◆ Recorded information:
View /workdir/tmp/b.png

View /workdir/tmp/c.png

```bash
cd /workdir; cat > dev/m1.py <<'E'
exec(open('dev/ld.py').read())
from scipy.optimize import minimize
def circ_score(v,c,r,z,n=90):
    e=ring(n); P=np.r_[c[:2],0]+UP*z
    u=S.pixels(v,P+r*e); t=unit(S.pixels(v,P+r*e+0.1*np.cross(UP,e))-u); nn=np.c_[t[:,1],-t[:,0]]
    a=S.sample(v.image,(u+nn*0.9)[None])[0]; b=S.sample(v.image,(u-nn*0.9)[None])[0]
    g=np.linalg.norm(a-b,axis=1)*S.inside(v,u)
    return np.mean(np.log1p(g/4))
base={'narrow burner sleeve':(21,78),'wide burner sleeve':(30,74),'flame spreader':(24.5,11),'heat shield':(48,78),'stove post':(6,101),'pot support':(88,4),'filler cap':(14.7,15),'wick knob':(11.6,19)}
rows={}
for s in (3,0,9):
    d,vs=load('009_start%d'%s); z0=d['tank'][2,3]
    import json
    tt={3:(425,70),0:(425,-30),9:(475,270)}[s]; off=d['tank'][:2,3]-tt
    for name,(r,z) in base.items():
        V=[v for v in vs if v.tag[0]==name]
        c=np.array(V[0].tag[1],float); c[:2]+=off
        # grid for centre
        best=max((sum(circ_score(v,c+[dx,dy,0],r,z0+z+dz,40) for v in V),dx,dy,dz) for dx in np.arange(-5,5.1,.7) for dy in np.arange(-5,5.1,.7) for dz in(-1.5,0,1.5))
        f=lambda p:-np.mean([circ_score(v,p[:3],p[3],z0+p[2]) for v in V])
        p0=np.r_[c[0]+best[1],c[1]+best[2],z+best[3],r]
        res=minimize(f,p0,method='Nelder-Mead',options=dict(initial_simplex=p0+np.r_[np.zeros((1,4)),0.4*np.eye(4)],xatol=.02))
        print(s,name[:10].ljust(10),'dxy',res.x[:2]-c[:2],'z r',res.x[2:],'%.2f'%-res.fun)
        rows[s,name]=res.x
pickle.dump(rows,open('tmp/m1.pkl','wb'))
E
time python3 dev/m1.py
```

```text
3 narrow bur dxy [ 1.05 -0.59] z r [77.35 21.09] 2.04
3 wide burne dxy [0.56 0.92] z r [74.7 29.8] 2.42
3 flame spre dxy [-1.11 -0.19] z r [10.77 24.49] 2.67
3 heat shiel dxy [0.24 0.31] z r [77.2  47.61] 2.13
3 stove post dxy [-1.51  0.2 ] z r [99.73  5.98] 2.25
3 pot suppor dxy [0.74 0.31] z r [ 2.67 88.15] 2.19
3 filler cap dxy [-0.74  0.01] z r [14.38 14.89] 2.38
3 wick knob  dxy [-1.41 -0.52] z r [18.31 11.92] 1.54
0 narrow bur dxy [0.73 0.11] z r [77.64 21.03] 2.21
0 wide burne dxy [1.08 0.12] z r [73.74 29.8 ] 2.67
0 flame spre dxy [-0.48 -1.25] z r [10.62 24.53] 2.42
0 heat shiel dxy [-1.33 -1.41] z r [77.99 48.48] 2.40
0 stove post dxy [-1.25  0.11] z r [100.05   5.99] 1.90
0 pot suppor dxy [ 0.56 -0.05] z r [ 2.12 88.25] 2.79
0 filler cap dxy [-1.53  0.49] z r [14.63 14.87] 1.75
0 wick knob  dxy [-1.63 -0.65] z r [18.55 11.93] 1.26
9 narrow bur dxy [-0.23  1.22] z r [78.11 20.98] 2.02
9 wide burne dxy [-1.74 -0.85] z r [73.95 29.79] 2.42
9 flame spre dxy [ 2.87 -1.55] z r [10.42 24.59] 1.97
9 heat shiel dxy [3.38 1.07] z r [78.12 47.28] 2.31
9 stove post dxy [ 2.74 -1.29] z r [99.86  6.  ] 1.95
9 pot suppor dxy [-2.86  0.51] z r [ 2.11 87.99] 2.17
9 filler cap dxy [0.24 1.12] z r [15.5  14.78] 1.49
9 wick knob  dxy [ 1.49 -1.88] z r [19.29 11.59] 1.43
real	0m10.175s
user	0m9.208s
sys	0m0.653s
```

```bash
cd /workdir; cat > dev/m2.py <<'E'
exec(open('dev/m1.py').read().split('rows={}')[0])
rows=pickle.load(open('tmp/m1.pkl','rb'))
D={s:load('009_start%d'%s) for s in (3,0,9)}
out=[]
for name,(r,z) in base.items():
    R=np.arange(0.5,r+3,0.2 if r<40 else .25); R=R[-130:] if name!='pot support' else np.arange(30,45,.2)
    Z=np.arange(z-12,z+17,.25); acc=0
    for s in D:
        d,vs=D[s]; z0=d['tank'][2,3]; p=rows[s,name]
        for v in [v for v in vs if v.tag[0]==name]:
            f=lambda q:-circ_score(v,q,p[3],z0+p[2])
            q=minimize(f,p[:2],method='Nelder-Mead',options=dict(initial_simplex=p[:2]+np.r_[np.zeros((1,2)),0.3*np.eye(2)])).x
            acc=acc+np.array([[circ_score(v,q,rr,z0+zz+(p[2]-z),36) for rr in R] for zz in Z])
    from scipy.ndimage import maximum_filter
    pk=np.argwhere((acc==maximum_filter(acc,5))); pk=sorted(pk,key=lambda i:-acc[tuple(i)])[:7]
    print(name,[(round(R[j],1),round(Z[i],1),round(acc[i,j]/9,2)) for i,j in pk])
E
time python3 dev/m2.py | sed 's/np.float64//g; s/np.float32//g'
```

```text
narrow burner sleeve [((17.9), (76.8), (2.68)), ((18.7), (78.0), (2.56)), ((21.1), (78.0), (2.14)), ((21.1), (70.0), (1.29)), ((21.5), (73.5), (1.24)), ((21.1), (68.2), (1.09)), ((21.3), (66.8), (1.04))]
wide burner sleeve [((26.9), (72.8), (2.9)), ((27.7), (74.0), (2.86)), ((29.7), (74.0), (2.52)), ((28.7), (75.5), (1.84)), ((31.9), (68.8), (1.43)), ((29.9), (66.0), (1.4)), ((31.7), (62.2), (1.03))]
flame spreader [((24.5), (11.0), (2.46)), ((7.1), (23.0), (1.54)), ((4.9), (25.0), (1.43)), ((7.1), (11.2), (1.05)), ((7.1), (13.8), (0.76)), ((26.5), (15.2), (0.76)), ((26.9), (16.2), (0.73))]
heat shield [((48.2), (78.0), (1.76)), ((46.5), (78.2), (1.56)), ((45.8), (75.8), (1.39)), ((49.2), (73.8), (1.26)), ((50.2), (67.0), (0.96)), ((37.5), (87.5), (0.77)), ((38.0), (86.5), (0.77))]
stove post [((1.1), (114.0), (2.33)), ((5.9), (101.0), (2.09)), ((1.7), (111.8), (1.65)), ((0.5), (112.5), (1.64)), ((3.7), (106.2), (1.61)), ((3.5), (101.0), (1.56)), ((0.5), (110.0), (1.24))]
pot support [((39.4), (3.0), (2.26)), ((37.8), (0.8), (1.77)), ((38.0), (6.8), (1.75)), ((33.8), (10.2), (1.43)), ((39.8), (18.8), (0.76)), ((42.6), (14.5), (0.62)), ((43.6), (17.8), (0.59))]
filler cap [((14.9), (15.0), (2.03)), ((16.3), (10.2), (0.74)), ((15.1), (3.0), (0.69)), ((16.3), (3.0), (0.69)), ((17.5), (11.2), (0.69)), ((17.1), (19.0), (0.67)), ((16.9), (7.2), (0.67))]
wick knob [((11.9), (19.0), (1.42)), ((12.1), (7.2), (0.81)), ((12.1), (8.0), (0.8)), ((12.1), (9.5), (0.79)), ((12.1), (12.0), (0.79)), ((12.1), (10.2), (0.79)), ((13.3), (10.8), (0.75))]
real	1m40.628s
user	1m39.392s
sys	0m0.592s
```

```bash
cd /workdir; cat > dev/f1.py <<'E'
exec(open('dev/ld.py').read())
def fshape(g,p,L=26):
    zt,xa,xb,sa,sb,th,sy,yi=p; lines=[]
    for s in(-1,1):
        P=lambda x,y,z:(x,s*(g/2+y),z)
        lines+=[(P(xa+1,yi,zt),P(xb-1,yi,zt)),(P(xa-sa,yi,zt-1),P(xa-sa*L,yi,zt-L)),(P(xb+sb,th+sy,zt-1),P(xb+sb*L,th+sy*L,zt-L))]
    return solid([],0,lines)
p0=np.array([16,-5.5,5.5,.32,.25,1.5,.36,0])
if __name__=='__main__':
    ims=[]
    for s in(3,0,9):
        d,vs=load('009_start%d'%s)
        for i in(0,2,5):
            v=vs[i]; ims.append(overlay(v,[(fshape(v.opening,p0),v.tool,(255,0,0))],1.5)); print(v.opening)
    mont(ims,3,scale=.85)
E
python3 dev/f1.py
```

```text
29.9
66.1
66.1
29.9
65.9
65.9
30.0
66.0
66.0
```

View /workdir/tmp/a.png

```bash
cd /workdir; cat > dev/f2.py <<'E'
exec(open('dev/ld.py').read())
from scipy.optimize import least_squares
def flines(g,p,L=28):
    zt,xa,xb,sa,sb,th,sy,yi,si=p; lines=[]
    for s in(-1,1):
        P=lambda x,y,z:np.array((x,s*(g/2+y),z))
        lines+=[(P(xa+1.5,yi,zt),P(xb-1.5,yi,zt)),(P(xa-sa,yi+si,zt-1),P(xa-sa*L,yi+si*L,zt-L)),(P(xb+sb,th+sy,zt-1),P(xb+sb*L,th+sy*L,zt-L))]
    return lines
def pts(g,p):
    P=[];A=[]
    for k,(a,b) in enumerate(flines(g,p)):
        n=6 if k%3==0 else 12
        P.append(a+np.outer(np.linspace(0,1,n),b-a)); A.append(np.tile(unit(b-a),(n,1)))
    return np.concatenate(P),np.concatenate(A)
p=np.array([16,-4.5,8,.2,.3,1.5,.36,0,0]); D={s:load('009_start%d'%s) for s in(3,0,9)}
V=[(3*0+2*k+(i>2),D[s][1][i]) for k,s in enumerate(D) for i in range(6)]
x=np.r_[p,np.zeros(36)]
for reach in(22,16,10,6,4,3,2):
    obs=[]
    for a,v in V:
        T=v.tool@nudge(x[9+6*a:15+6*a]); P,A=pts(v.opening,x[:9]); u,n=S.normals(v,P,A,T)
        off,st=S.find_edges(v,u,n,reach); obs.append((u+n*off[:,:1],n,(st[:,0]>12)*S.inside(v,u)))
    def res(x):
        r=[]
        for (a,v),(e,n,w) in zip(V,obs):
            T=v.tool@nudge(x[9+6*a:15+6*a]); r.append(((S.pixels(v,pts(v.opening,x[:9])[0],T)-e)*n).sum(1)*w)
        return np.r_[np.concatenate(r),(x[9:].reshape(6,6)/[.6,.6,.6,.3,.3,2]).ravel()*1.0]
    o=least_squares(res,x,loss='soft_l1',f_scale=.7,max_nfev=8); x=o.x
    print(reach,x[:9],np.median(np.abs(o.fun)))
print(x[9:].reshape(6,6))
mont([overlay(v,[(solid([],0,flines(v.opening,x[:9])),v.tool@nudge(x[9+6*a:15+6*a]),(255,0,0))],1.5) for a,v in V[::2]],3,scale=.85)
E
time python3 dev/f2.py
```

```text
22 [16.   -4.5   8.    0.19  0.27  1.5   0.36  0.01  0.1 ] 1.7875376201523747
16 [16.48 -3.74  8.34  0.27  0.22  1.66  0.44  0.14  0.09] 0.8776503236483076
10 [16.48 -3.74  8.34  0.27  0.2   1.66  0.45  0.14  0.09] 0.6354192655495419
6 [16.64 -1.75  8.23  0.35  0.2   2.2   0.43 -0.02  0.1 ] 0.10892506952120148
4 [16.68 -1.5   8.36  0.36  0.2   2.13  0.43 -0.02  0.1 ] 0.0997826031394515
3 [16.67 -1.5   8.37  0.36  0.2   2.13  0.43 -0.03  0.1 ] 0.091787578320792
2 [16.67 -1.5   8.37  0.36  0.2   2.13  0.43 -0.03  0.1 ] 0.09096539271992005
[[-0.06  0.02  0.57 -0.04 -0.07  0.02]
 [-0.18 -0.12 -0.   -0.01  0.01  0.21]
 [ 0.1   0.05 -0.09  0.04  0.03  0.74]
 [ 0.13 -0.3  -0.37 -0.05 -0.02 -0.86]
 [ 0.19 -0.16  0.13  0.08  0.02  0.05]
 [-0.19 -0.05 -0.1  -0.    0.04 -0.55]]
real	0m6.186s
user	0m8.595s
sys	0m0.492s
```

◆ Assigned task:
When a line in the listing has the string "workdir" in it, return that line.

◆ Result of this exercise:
View /workdir/tmp/b.png
View /workdir/tmp/c.png
cd /workdir; cat > dev/m1.py <<'E'
cd /workdir; cat > dev/m2.py <<'E'
cd /workdir; cat > dev/f1.py <<'E'
View /workdir/tmp/a.png
cd /workdir; cat > dev/f2.py <<'E'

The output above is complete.